Ezginin “etkisi” kadar “etkisi altında” olduğu bir varoluşun (madde) sunumunda dinleyiciden talep edilen ezgiyle aynı yöne doğru ilerlemesidir.

Bir yön çizilmek isteniyorsa, gizli saklı bir patikanın nereye varacağını bir bitiş çizgisiyle göze sokmak gelişimci müzikte çok da hoş karşılanmamakta, gelişimciliğe ket vurmaktadır. Bu noktada yönü belirleyecek olan ezginin kendi içinde dinleyiciden benzer bir yönü talep etmesi, en azından aynı duygu durumunda olmasıyla ve ezgiden sonra çok daha ekstremleşmesiyle (“mood”) alakalıdır. Duygu durumunun sabit bir yöne yönlendirmese bile aynı seviyede olacağı koşuluyla sunulan ezginin “etkisi altına” girilen varoluşun garip bir tutumla “etki” ile “aynı durum” arasında bir geçişe sürükleyeceği dinleyiciyi sefilleştirme çabası ise ezginin duygu durumuna yön veren yapısıyla çelişmektedir. “Etki” altında “etki etmek” için sağlam bir temel üzerine oturtulan dinleyiciden sağlamlıktan ödün vermesi, düzlemi çarpıtması beklenmektedir. Ancak ulaşılacak yönün mü yoksa hedefe doğru sallanan bir düzlemde yürümenin mi daha cazip geleceği bir durumda ezgi “etki” ile “aynı durum” arasındaki sınırı kaldırmış ve de kaile almaz olmuştur. Koşullar ise “etki altında” yaratılandan farklı olarak “etki altında tıpatıp aynı etkiyi” yaratmak üzere sanatsal, daha yaratıcı bir dinleyici kitlesi hedef alabilir kendilerine.
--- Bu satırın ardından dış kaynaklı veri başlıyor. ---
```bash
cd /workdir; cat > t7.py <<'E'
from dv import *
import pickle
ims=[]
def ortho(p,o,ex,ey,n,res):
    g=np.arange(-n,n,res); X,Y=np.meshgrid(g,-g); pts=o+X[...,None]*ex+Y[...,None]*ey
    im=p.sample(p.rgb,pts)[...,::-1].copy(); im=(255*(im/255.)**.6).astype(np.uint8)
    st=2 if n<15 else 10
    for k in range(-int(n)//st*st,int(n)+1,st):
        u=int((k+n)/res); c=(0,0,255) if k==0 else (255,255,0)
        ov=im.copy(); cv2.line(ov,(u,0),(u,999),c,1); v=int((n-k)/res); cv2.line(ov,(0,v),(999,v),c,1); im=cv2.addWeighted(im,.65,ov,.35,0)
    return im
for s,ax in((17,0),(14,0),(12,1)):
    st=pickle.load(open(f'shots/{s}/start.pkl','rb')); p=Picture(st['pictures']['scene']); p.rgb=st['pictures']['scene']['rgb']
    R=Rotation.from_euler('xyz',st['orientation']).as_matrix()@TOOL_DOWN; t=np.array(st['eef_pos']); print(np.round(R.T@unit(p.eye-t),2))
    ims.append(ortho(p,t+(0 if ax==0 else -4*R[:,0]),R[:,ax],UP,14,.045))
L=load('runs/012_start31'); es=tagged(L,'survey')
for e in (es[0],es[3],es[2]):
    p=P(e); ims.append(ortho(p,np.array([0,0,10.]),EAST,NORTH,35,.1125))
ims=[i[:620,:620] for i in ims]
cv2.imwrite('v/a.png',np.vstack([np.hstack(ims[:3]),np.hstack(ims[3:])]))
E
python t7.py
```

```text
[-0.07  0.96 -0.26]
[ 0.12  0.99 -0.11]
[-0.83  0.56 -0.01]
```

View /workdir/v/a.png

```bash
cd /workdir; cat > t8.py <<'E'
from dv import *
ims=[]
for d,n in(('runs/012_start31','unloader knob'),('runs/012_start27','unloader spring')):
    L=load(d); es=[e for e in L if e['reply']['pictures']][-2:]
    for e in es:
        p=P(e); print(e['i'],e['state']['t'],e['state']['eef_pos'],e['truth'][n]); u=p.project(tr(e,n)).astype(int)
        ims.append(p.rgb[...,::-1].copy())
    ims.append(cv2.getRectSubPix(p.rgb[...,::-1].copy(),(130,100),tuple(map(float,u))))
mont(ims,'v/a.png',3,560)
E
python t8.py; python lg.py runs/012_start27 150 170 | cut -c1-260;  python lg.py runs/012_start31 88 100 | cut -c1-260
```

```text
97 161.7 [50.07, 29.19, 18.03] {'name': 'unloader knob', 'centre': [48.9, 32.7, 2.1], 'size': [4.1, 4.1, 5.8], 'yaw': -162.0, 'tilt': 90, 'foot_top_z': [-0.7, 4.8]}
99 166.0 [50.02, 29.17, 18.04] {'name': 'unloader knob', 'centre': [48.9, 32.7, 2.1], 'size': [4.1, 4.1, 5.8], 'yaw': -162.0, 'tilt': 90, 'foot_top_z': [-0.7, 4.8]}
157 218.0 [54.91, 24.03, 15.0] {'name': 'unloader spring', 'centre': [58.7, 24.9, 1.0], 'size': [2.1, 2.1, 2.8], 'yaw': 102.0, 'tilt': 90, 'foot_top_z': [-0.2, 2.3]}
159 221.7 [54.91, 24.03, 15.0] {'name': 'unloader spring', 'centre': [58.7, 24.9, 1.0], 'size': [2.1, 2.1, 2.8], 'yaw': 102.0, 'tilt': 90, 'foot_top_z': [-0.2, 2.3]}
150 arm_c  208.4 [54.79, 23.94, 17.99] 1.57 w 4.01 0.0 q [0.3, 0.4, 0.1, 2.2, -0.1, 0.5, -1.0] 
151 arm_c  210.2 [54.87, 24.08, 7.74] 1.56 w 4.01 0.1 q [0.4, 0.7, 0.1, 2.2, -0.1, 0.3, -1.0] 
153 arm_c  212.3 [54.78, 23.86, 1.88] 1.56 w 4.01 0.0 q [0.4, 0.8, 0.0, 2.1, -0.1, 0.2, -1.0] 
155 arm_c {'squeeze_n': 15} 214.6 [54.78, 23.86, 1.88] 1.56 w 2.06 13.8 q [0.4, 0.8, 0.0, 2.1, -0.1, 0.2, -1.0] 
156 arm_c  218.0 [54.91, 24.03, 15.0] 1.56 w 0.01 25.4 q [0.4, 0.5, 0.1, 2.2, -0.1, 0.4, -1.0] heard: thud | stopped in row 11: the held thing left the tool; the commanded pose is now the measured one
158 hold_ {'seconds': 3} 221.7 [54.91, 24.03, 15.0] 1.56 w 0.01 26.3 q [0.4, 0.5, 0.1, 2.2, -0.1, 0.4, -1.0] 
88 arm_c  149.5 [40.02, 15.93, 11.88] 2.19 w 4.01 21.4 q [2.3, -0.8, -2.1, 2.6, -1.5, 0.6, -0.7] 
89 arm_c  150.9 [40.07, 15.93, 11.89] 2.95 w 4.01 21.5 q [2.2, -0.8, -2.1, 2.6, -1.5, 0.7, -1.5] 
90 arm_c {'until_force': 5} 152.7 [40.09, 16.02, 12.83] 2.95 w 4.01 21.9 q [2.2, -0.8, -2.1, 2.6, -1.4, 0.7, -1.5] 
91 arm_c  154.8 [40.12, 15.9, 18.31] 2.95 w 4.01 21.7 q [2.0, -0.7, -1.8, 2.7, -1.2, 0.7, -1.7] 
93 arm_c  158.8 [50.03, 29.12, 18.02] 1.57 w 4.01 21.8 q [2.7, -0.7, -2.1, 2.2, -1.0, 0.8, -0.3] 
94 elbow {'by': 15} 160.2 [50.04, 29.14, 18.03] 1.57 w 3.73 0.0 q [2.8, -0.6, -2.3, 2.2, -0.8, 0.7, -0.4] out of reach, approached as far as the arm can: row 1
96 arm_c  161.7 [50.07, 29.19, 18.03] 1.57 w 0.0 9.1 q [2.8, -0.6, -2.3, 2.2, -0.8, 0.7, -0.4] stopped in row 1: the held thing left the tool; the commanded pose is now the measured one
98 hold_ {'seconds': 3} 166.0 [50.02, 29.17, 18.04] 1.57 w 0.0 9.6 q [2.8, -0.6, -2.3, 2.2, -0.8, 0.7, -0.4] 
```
Ezginin saklanarak karmaşık bir söylemle dile getirdikleri, ulaşılan dinleyiciden bir başka şey daha talep eder ve bu talep kuşkuyu doğurur: Karmaşık söylemin daha da karmaşık bir “etki hissi” yaratılarak dinleyicide ekstra söylemleşmesi ve belirlenen yönün dinleyicide varılamayan bir yön ve hedef olması. Böyle bir hedefin getirileri ise ezginin sonlanmasından itibaren vardığı yönün yine bir “etki altında” dinleyicide hayat boyu varılmak istenen bir ütopyanın hayat içinde genelleştirilmesidir. Gelişimci, gelişmelere açık ezginin yönü dinleyicinin düz durmaktan ödün vererek oluşturulabileceği bir hayat görüşüne doğru yoğrulur; ayinsel düzenin çok ötesine “etki eder”.

-*-

Etki altında” kalarak ezgileşen ve de “etki altında” kalınarak haz alınması beklenen müzikal sunumun etki bitince işlevsizleşeceğini ummak genelleşen hayat görüşü ve ütopya arayışının ardında ezgiye yeniden yönelmek için ciddi bir referans noktasını çoktan oluşturmuştur bile. Yeniden ezgiye yönelmek için sadece ütopik arayışı anımsamak yeterli olacak, ezginin sağlam temeli sarsan “etki”sine nazaran daha sağ duyulu bir zemin hazırlamak için bir çaba gerekecektir.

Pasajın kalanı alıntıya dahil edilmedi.